General information and entertainment, not investment advice. The author is not a SEBI-registered adviser or research analyst. No recommendation, no promised returns. Markets carry risk including loss of capital. Figures may not be current. Consult a registered adviser before acting.


1. At a Glance

Revenue grew 5.3% year-on-year to ₹1,814 crore in FY26, yet net profit fell 14.4% to ₹31.68 crore — a divergence that tells the story of margin compression in commodity agri-refining.

The operating margin contracted to 2.8% from 3.0% the prior year. Net profit margin hit 1.75%, down from 2.15% the year before.

The company sits almost debt-free at ₹34 crore in borrowings against a net worth of ₹384.7 crore, giving it dry powder in a volatile input market.

Yet the market multiple has stayed remarkably flat: at ₹204, the stock trades at 16.1x annualized earnings versus a peer median of 19.3x.

The real tension: an agri processor caught between soyabean price swings and customers (Adani Wilmar, Cargill, Bunge) with pricing power. Does scale survive when margins don’t?


2. Introduction

KN Agri Resources began in 1987 as a family effort by three brothers—Vijay, Dhirendra, and Sanjay Shrishrimal—in Raipur, Chhattisgarh.

The company went public on the NSE SME platform in March 2022 at ₹152.85. It now has a market cap of ₹509.93 crore with 2.5 crore shares outstanding.

The business runs three plants in Madhya Pradesh, all feeding a single supply chain: crush soybeans, extract oil, refine it, package it, sell it. The company sells under brand names Khanpan and Classic to domestic markets, and as bulk commodities to global food traders.

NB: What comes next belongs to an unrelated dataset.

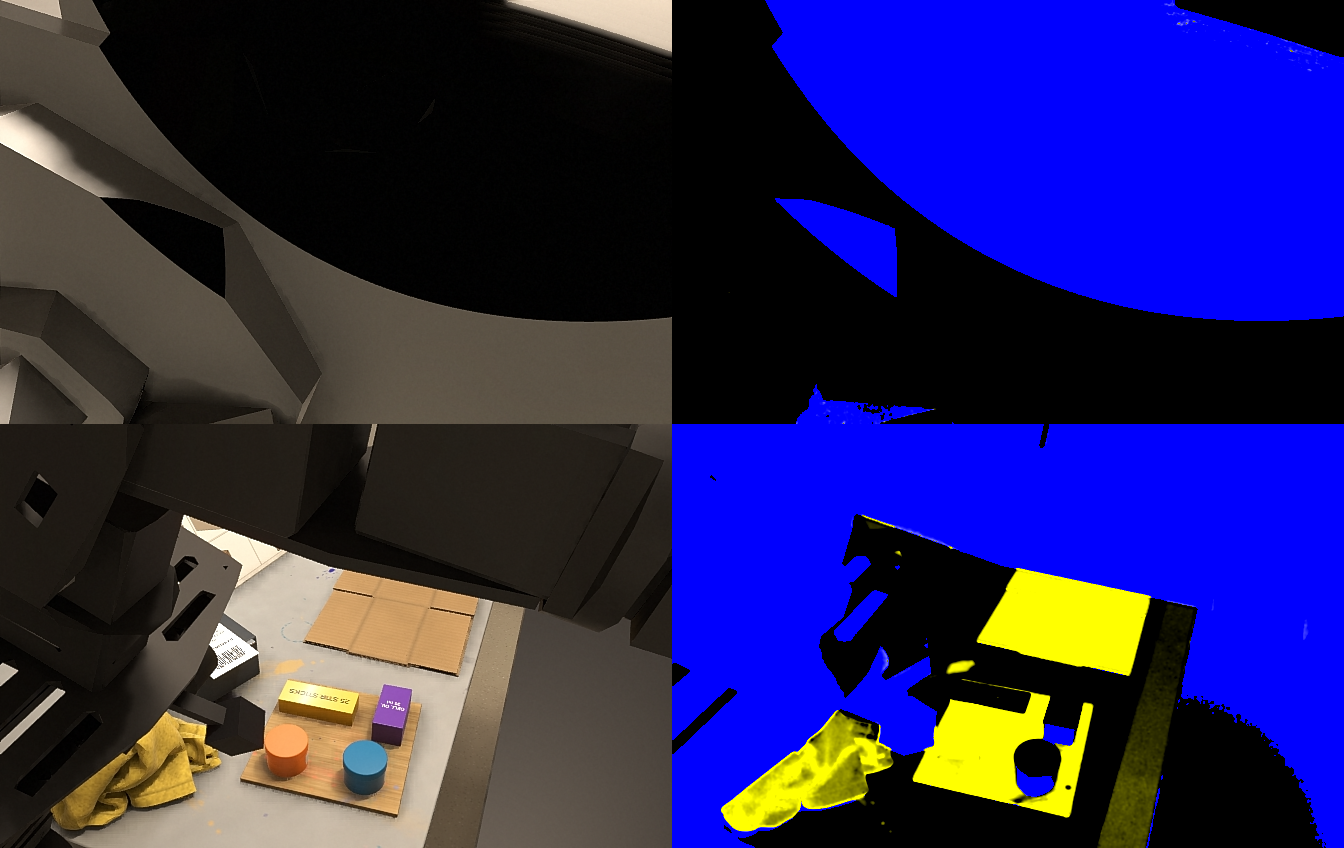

It also runs a small wind-power business (4.6 MW installed) and has recently set up two subsidiaries—KN Retail and Sharaad KN Bio-Organic (incorporated Jan 2025)—signaling a retail push. On June 5, 2026, it announced no pledged equity, a hygiene signal.


3. Business Model: WTF Do They Even Do?

At the core: solvent extraction. Buy raw soyabean at ₹X per quintal, crush it, separate the meal (soya de-oiled cake, or DOC) from the crude oil, refine the oil to food-grade, pack it into retail bottles under the Khanpan or Classic label, or sell it in bulk to industrial users.

The margin is thin because the input and output are both commodities. If soyabean prices spike 20%, the refinery can’t pass it on instantly—customers shop around. The rating agency CRISIL noted the company “has managed this risk over the years” but also flagged the “exposure to adverse change in government regulations”—minimum support prices on inputs, import duties on refined oil, and bans on GMO seed imports all swing profit by 50 bps to 150 bps.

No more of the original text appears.